Die Bezirksliga-Handballer wurden – wieder einmal mit einem bedingt konkurrenzfähigen  Kader – in Xanten gründlich versenkt, während das Reserveteam seine weiße Weste weiterhin wahren konnte…

TuS Xanten 1M – Moerser SC 1M 34:18 (19:9)

Die Erste trat mit einem dünnen Kader-Gerippe an, das in dieser Liga noch nicht einmal als Kinderschreck taugt. Nur ein regulärer Rückraumspieler trat den Kurztrip in die Domstadt an, aber wenigstens ist die Außenbahn nicht vom Aussterben bedroht.

Mit dieser kruden Mischung war es genau wie in der Vorwoche äußerst schwer, einen Zugang zum Spiel zu finden. Doch während Bocholt noch schwächelte und wenigstens einen hässlichen, aber offenen Kampf (24:25) zuließ, machten dominante Domstädter kurzen Prozess.

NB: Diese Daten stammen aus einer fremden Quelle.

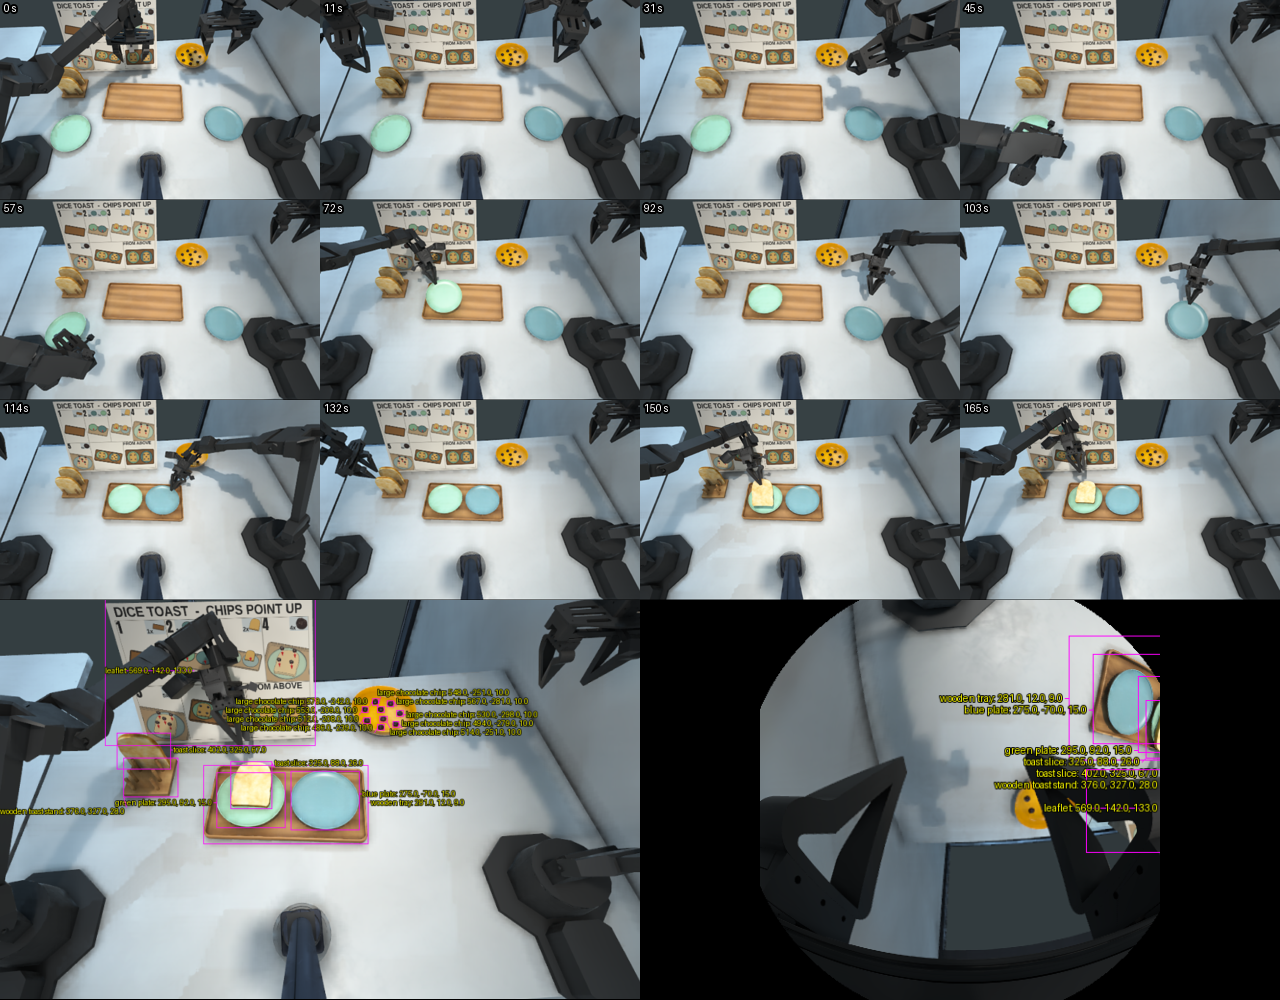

Nach erfreulichem Auftakt (3:3) hieß es schnell 4:11, da waren die Betonschuhe schon angelegt und der Leichenwagen am Fluss geparkt. In der zweiten Hälfte wurde es nicht besser, immerhin konnte Qualle Kaplanek noch sein erstes Tor als Feldspieler (sic!) beisteuern. Auch Andy Peiter aus der Dritten gebühren Lob und Dank. Der Rest ist Schweigen.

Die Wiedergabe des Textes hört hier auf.